Enthusing about the joys of motherhood is hardly anything new in Hollywood circles. But as British actress Alex Kingston prepares to celebrate her daughter Salome’s first birthday this week, it’s hard to begrudge her the joy she so obviously feels about being a mum - for ten years, the ER star believed she might never be able to have a baby.
It took two gruelling courses of IVF treatment before Alex, the former wife of English Patient actor Ralph Fiennes and now married to German journalist Florian Haertel, was able to conceive. “When you’ve believed for the past ten years that you’re never going to be a mother when it finally happens you really appreciate it and never forget how lucky you are,” she said in an interview with Britain’s Sunday Express. “It’s amazing. All mothers will say this, but it’s all at once fabulous, frustrating exhausting and all-consuming.”

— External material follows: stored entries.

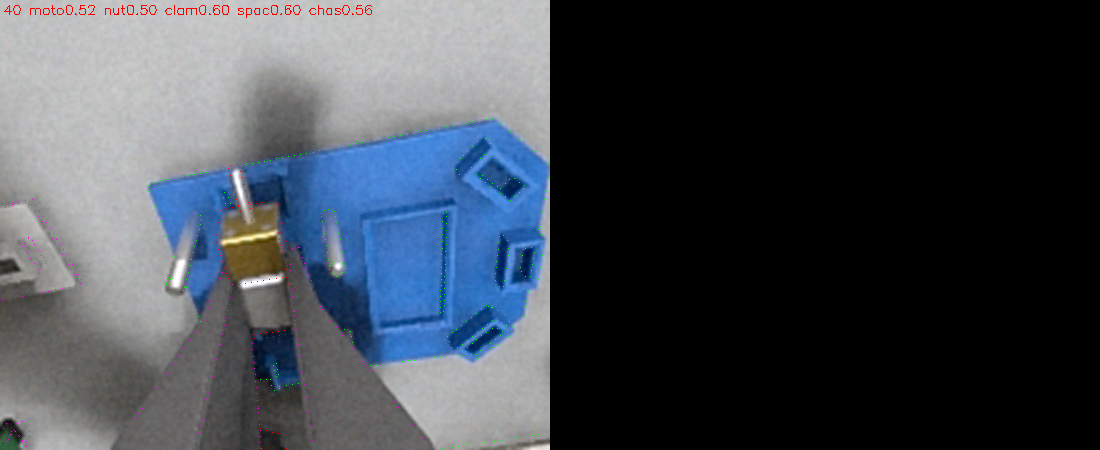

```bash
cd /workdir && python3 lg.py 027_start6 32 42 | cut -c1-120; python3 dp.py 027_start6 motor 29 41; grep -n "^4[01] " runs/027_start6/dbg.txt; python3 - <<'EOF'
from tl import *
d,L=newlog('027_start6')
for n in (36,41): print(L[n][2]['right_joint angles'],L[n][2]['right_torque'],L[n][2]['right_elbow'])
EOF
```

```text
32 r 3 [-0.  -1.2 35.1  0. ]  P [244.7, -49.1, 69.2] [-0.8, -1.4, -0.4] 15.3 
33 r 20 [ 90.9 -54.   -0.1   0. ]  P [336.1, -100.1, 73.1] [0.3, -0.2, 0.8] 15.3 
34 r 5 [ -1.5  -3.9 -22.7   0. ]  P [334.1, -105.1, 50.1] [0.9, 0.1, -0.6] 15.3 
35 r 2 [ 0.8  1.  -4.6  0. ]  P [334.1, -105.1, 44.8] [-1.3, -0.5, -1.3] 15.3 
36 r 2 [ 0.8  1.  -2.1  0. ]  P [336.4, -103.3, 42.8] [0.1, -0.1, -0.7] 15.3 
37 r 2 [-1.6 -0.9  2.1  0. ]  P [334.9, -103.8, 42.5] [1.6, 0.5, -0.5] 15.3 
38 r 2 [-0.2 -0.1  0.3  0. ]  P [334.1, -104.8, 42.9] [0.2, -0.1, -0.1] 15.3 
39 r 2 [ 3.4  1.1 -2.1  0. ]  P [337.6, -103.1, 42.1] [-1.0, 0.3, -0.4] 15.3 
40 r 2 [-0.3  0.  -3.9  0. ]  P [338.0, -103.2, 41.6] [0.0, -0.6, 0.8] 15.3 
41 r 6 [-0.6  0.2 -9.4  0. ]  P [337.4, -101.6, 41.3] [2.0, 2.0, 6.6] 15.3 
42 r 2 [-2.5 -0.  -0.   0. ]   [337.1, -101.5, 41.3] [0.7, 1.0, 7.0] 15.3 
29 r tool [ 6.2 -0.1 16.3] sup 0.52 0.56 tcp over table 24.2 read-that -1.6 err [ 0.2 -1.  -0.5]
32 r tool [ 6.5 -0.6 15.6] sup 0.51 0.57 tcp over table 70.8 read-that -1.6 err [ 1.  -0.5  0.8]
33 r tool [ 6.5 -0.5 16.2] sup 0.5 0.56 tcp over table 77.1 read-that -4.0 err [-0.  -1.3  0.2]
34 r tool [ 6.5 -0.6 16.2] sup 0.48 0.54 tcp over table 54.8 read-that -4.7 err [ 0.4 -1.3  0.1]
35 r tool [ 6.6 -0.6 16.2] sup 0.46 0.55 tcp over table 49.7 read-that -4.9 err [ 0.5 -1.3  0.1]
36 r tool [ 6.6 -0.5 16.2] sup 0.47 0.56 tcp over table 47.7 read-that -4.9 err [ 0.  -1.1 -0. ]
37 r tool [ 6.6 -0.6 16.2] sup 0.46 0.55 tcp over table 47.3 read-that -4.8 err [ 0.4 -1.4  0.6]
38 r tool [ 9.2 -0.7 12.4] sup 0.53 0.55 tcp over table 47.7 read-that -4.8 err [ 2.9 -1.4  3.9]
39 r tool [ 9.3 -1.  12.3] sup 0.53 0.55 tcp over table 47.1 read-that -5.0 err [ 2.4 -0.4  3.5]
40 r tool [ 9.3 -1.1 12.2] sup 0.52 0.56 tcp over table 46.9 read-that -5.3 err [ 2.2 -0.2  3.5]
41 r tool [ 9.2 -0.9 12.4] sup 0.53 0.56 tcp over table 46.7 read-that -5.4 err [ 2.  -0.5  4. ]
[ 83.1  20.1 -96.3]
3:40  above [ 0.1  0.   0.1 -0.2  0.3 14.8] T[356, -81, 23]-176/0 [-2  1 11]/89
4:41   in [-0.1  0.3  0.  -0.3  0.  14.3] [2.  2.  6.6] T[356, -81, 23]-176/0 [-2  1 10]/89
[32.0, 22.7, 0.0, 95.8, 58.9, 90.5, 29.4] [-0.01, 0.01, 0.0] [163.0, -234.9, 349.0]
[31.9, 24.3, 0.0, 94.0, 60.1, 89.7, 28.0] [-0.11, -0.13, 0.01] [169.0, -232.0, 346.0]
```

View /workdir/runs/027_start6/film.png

Knowing that she wanted children since she was 18, Alex had always assumed that she would become a mum. But during her first marriage, it became apparent that “it wasn’t going to happen naturally for whatever reason”. “Actually, there was nothing wrong, it was just one of those things…” she reveals. So, despite working 15 hours a day on the popular US TV series ER at the time, she decided to opt for IVF treatment. Fear of failure meant she kept the decision secret from friends. “I was convinced I wasn’t going to get pregnant, so it was a huge surprise when it did happen,” says the 38-year-old actress.
Now the couple are thinking about trying for a second child. “I would be prepared to do the IVF again. The treatment wouldn’t be so stressful this time because there’s no fear of the unknown,” she reveals. Despite her new role, the former Royal Academy of Dramatic Art student and Royal Shakespeare Company member has no plans to ease up on her career – although the decision has caused the odd twinge. “I feel if I wanted this child so badly then why am I not at home? I should be with her. But at the same time, I have an incredible husband who has given up his work to be a full-time father, and I have the luxury of doing a job where I’m not working nine to five. So I actually think the baby gets a very good deal.”